Out of the throng at the Kanda bookstalls, boss-eyed Ooka taps the shoulder of Yuji’s greatcoat and tells him he’s seen a copy of
Electric Dragonfly
on sale, good as new, not a crease or a thumbprint, nothing, in fact, to suggest that anyone has even held it, yet alone read it. It was on Yoshimasu’s stall but maybe it’s gone now.

    ‘I expect some pretty girl has bought it. Pretty girls like poetry, don’t they?’ He laughs, and Yuji laughs, too, then comes straight home and shuts himself in his room.

    How many others are there out there, untouched, unread, not even a crease or a thumbprint, no tea ring, no ink splash? Is there anything sadder or more useless in the world than a book of poems nobody wants?

9

Though Grandfather’s home lies within the thirty-five wards of the city, reaching it is like going on a trip to the country. Tram, subway, train, then a forty-minute walk past new homes, building plots, fields of tea, rice paddies, even a pair of thatched farmhouses like Uncle Kensuke’s.

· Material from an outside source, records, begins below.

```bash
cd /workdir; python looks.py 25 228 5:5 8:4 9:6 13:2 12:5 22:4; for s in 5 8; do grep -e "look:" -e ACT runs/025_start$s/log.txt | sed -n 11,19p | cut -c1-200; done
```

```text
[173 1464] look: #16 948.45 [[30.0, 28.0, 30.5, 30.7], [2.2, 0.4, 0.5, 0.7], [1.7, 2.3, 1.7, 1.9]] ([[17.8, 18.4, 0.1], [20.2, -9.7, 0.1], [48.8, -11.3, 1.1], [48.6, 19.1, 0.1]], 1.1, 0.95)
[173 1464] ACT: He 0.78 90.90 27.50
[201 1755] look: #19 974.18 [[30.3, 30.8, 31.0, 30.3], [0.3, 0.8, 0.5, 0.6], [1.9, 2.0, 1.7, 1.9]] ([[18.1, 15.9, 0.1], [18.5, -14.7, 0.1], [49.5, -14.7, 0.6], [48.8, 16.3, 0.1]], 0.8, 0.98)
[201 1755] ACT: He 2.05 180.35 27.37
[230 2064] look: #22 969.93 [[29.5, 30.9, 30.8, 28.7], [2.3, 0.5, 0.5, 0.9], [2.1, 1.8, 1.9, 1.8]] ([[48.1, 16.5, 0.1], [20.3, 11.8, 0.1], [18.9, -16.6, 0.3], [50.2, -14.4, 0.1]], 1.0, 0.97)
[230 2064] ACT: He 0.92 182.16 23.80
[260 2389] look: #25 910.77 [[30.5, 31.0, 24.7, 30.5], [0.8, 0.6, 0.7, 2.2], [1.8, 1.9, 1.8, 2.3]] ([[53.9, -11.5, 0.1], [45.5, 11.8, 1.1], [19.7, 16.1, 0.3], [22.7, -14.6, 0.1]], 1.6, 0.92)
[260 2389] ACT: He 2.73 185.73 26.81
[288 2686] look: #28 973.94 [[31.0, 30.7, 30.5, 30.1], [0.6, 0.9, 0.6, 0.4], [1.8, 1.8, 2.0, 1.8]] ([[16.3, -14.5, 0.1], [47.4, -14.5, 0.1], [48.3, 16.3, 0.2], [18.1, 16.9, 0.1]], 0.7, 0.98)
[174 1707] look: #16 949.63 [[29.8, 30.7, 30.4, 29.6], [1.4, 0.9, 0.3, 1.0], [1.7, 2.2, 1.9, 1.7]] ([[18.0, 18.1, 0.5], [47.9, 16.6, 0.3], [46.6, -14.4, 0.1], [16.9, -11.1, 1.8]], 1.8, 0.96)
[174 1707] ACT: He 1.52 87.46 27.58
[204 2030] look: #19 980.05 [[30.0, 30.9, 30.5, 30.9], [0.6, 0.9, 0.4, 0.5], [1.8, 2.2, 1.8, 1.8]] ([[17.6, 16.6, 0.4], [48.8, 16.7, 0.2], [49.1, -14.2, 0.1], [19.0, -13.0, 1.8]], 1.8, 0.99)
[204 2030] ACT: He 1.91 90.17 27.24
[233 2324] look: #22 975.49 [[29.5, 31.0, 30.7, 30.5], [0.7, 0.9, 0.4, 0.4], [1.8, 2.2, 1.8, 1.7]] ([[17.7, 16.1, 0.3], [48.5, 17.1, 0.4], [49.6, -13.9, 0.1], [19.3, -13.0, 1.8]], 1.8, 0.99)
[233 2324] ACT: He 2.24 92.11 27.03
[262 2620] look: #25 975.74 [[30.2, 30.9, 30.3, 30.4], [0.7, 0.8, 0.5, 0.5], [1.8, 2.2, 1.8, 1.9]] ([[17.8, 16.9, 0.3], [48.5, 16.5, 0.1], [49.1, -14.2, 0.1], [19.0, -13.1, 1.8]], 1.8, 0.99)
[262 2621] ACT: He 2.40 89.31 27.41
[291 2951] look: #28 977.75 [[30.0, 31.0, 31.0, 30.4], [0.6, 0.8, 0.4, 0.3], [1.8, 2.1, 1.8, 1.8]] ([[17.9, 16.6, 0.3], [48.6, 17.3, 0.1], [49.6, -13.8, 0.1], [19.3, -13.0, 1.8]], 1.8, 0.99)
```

    From the garden gates a gravel pathway curves between persimmon and plum trees, jujube, maples. Then after a hundred steps the ground on one side is suddenly clear, and there, beneath a dreaming pine, is the old rickshaw, its leather hood bright with moss, its painted spokes woven with long grasses. It is not
the
rickshaw, of course, the one in which, in the time of the Meiji Emperor (or so the story is told), the eighteen-year-old grandfather – already known among his fellow runners as ‘Iron Thighs’ – pulled some eccentric actor the 230 miles from Tokyo to Kyoto to attend a moon-viewing party in a villa above the Daisen Temple. This one, used now by the hens as a roost, is only a souvenir bought for a few yen from a scrap merchant in Honjo, but each time Yuji passes, he is tempted to lift its shafts out of the grass, to lean his weight against the chest bar, to rock it a little. Has he inherited any of the old man’s skill or strength? How far would he get, even with hens for passengers? As far as the station? As far as the road?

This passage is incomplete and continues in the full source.